In any case, the Palestinian Authority has crashed, and Abbas, Dahlan – or even Barghouti – will be loath to pick up the pieces.
Even Hamas, whose Gazan leaders went into hiding to escape Israel’s mass arrests on the West Bank and Jerusalem, will be reluctant to move back into the offices they earned by winning the Palestinian general election last January. There is a growing movement in Hamas, Gaza and Damascus, which argues that the movement does not belong in government but in the battle arena, where it should conduct itself like a fighting Islamist organization and engage Israel and encroaching Western influence in direct combat.
Because of this trend, the United States and Israel may have to get set for repeat performances by various terrorist groups of the Hamas-led raid on Kerem Shalom Israeli post on Sunday, June 25, which left two Israeli soldiers dead and one in the hands of terrorists.

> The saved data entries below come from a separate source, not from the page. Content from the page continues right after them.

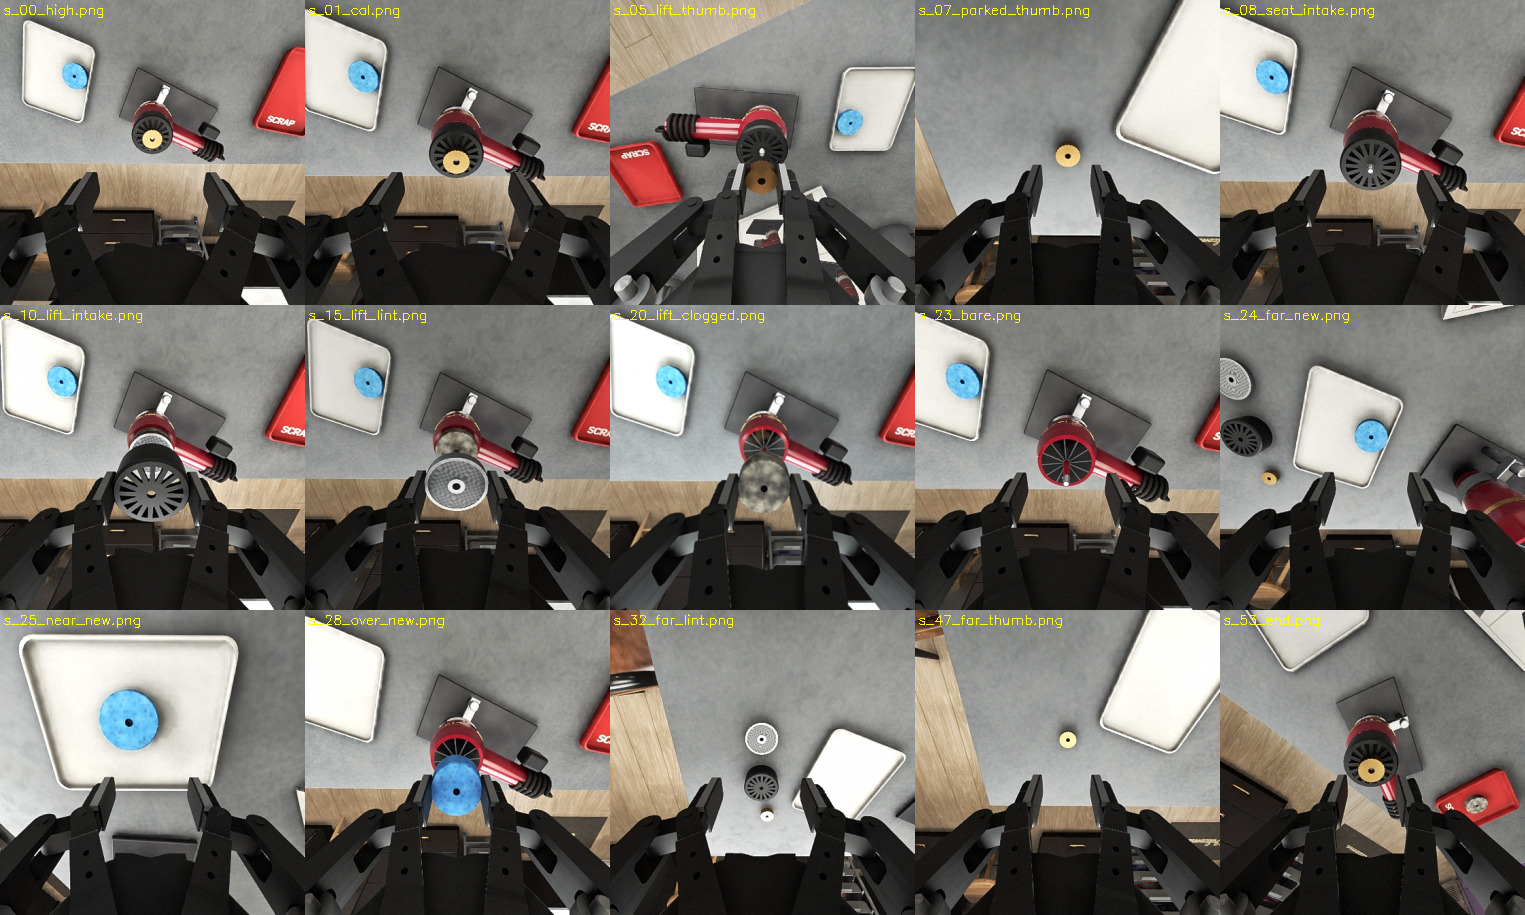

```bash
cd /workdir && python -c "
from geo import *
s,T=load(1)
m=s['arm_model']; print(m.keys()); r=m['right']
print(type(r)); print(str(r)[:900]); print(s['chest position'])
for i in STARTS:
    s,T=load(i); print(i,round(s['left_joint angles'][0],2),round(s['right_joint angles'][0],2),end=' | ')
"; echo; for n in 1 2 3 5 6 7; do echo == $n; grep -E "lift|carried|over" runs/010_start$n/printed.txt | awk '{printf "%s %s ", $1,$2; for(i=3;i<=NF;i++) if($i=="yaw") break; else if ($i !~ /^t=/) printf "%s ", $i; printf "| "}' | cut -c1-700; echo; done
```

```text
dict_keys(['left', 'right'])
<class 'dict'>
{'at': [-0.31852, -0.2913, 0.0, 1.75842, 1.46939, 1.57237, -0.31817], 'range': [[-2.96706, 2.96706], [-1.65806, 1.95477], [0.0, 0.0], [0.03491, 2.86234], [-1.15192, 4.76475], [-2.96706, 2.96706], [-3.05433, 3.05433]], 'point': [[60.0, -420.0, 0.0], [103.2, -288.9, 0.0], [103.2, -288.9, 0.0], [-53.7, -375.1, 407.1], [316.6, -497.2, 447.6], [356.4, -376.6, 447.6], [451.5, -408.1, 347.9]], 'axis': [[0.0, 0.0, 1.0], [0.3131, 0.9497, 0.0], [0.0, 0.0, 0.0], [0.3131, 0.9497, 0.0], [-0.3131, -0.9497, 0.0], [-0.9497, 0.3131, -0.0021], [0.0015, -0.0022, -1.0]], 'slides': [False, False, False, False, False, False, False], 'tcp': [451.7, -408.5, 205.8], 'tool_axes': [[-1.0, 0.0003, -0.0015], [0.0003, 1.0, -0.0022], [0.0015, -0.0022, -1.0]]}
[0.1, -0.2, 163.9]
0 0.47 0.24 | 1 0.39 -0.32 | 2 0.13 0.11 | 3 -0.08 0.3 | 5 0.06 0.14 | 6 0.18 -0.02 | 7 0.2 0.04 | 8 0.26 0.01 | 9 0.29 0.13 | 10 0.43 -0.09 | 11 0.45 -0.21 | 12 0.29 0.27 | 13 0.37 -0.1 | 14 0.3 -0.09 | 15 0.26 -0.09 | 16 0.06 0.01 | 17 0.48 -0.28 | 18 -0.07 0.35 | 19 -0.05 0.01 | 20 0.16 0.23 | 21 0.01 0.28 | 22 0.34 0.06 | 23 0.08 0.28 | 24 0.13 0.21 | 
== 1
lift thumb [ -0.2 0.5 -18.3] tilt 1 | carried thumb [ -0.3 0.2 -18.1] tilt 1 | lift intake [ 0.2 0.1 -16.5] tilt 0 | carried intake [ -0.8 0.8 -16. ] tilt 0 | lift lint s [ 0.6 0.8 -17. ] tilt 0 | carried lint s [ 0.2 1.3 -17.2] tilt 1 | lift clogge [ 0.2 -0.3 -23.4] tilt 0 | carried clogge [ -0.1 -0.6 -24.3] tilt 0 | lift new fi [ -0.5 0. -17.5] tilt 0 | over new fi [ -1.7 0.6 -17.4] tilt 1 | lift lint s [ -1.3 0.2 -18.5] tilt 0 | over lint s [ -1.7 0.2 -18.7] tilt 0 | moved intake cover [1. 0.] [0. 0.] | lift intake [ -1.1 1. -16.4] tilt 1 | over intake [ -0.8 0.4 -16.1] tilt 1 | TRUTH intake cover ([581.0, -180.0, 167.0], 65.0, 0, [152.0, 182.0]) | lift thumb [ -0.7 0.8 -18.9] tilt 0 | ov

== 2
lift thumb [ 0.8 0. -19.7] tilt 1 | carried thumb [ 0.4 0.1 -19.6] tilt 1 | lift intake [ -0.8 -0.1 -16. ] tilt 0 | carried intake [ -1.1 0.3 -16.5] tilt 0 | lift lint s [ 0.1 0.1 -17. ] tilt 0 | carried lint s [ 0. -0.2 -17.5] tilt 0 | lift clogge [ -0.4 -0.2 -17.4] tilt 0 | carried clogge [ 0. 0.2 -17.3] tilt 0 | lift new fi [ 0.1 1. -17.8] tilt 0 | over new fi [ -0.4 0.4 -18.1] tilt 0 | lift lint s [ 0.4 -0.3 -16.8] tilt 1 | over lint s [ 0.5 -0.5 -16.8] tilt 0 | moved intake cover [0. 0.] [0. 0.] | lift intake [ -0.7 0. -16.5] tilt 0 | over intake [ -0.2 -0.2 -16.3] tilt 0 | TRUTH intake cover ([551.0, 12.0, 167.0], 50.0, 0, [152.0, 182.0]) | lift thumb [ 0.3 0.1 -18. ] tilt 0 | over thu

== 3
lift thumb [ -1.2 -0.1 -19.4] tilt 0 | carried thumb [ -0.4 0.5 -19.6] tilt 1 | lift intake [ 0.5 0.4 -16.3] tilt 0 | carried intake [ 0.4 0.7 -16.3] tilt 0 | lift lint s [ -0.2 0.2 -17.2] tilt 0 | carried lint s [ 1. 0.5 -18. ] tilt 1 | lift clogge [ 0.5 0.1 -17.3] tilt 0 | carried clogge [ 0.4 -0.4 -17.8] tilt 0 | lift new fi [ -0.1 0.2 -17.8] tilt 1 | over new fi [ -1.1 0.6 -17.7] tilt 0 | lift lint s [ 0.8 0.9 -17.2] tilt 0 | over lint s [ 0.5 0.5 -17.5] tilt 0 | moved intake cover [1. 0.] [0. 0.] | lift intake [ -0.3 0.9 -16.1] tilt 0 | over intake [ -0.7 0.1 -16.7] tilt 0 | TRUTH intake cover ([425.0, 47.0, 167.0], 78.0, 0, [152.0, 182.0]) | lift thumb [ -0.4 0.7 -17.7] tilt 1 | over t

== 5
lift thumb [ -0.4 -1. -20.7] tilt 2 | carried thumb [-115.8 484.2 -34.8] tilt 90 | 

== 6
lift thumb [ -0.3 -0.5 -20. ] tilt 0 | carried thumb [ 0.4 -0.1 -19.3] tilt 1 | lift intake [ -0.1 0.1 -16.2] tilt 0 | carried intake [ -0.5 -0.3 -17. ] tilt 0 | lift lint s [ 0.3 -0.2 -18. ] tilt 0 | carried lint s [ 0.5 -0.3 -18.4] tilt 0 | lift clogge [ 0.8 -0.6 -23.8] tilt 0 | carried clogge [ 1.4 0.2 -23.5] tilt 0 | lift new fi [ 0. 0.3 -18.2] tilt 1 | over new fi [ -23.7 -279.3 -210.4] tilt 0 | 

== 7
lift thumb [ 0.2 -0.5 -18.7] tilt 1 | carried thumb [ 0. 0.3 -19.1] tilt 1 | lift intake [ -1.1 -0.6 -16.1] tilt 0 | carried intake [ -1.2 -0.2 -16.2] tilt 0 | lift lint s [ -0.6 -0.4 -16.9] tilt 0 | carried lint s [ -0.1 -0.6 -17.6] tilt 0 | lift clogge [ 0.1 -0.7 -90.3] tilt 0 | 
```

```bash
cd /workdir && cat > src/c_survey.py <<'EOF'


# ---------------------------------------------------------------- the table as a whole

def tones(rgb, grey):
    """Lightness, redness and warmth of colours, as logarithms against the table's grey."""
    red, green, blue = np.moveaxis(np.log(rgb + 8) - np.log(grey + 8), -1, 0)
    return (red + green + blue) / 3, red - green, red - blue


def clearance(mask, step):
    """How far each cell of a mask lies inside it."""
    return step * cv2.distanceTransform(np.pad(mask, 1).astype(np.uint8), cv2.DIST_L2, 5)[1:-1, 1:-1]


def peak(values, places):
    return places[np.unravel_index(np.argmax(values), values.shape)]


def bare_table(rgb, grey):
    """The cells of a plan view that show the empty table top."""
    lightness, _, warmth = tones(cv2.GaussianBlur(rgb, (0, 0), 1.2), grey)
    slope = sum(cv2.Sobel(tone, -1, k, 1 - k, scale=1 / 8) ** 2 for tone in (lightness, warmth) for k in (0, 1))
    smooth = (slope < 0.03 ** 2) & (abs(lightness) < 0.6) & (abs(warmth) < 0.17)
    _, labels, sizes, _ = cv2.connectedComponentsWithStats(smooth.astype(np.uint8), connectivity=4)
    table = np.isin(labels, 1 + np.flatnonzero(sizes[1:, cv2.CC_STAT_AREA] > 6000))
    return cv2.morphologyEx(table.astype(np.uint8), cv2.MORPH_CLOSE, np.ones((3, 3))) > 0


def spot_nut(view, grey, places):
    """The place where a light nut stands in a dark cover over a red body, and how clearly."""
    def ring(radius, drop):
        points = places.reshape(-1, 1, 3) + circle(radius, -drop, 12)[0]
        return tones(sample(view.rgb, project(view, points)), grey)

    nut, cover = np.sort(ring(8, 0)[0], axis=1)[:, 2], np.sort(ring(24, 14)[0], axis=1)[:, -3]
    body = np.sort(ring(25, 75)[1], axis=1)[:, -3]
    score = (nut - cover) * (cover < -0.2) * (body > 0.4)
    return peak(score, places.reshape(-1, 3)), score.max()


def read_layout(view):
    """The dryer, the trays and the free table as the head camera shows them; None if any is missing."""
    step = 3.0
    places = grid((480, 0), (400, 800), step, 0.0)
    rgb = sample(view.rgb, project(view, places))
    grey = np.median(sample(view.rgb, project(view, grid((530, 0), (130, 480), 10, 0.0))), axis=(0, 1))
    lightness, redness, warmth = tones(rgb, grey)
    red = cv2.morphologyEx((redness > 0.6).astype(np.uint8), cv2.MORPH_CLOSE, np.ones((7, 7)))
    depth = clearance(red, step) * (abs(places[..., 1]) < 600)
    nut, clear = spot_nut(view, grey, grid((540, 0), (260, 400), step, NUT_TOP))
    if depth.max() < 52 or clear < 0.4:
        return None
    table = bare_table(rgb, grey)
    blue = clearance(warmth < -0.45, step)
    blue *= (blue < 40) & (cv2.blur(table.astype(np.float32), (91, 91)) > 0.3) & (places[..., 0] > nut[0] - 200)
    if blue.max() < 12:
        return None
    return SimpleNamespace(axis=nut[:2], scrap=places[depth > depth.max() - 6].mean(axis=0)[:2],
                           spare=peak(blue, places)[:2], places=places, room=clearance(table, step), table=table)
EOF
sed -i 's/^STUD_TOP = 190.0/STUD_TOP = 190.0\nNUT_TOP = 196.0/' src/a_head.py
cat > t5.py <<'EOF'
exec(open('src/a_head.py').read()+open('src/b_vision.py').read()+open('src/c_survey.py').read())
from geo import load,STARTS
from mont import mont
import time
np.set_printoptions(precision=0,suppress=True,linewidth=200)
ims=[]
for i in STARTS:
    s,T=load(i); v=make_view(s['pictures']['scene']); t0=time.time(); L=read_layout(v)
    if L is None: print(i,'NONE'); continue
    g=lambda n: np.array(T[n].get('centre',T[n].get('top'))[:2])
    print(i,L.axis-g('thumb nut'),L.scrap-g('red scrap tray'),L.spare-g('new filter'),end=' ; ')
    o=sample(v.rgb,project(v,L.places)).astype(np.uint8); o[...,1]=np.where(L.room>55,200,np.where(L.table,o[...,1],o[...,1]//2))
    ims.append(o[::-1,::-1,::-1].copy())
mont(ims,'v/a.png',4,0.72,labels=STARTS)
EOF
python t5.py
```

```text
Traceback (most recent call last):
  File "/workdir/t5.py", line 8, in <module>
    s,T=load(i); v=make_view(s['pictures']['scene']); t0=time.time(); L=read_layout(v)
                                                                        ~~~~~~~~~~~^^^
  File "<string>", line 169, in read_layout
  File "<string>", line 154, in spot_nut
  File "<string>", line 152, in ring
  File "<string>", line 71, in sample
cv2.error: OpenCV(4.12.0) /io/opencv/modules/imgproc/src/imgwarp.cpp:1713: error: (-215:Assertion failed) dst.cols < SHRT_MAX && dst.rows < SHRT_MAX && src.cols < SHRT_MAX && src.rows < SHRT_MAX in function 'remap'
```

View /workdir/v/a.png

At Hamas training facilities, teams have been drilling small-scale, deadly raids across Israel’s borders to murder and kidnap Israelis, as well as mega-attacks. Israel will be provoked into cross-border reprisals. This deadly cycle of violence will spiral unless a strong leader is found to govern the Palestinians and cure their deeply ingrained terrorist violence and anarchic tendencies. But no such prospect is in sight.